RTS: M41, Shepherds Bush, July ’96

 

Repair the Streets – The Taking of the M41

 

Billed as a “Festival Of Resistance” and “the only ‘party’ worth having”, London Reclaim The Streets third street party lived up to its promises. At its height upwards of eight thousand people occupied the M41 near Shepherds Bush transforming the country’s smallest motorway into the ‘biggest, freest, most spectacular street party yet!’

 

Thousands of partygoers had gathered at Broadgate near Liverpool Street only minutes past the 12 noon meeting time on Saturday 13th July. Leaflets were distributed asking people to “follow those with pink armbands” and to “expect the unexpected”. At 12.30pm word spread that it was time to go and a three hundred strong Critical Mass set off, while the main group, aided by undercover organisers, moved underground to the westbound Central Line. Fourteen stops and six packed tube trains later the crowd emerged at Shepherds Bush, where the police, until this point content with surveillance, blocked off the entrance to the M41 roundabout. Some people, unsure if this was the actual site, began partying here.

 

 

At the opposite end of the motorway the blockade crew, aware that people had arrived, decided to go for it. Outmanoeuvring police spotters they made it onto the road. Two cars were theatrically crashed to block the road and three tripods were erected across the southbound carriageway. At the foot of the convoy two sound system vehicles drove on, chased by dozens of police on foot. In what was possibly the scariest moment of the day, the vehicles were surrounded on an empty motorway. The drivers were pulled out and arrested by smug police officers, certain that they had stopped the party.

 

 

But the police had under-estimated the creativity of the crowd. Hearing that the road had been taken people began finding alternative ways onto it. Like a river breaking through a dam, the trickle grew into a flood. One large group walked far around the police line, coming up from behind and simply running past it onto the street!
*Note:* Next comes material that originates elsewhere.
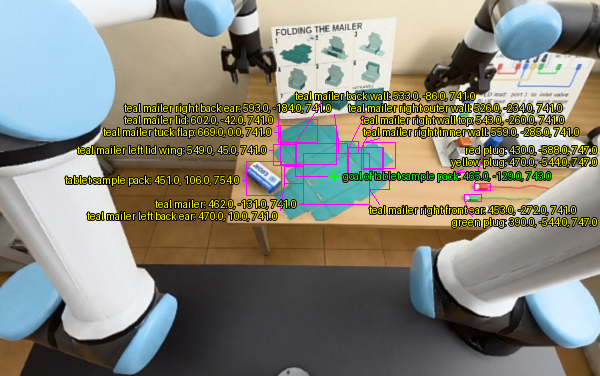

Others found ways through back streets and climbed onto the road further up.

 

At the blockade, those not already arrested had clambered onto the sound system trucks and witnessed the amazing sight of thousands of people running up the motorway towards them. Police faces dropped quickly and as the crowd neared they began backing off. The arm-twisted, quick-cuffed arrestees, on a nod from a sergeant were swiftly de-arrested (de-arrest of the year perhaps?) and the vehicles were soon swarmed with partygoers. The sides of the lorries were opened and the sound systems kicked off. The people roared. The party was on!

 

 

Dig For Victory!
Climbers hung enormous banners the breadth of the motorway. A huge sun, colourful murals; while others proclaimed ‘Destroy Power!’ ‘Support the Tubeworker’s and ‘The society that abolishes adventure, makes its own abolition the only adventure’

 

A struggle ensued when police tried to stop other decorations and equipment being brought in from a nearby estate. One van containing the p.a. rig for live bands was impounded, but once again, faced with an active crowd, the authority of the police dissolved. They retreated and in came carpets, armchairs – a complete living room! A tonne of sand was laid on the tarmac and stalls set up on the hard shoulder. Three thirty foot ‘pantomime dames’ glided through the party throwing confetti.

 

Food stalls gave away free stew and sandwiches; graffiti artists added colour to the tarmac; poets ranted from the railings; acoustic bands played and strolling players performed. The tripod sitters, isolated by a police line from the party, negotiated their inclusion and joined the mass of people. The police retreated to the ends of the road settling for re-directing traffic and arguing amongst themselves.

 

 

Beneath the giant skirt of one panto dame de-constructionists set to work. Using a pneumatic drill in time to the techno music, the tarmac of the road was repetitively attacked, until large craters littered the fast lane (Enthusiasts were later seen comparing ‘chunks’ of motorway!). The lunar landscape was then ‘naturalised’ by the planting of sapling trees rescued from the path of the M11 link road.

 

As the sun set on an extraordinary day fires were lit on the road, litter was collected and the banners removed. The sound systems announced another free party elsewhere in London, then at 11pm the music went off, and the trucks drove off to the cheers of a grateful crowd.

 

For nearly ten hours the M41 vibrated, not to the repetitive roar of the car system, but to a human uprising; the living sound of a festival, and as one activist put it to a disgruntled copper, ‘Think yourself lucky, we could have gone anywhere: Buckingham Palace, Downing Street, thousands of people climbing up Parliament.’

 

And, as another said, ‘Today we are only practising. Tomorrow’ anything is possible!’.
Contact London Reclaim the Streets: 0171 281 4621.
On the morning of Friday 2nd August, the Reclaim the Streets office and one persons private home were raided by police, who seized computers as well as various personal effects. One person was charged with conspiracy to cause criminal damage to the M41. All charges later dropped – due to lack of evidence!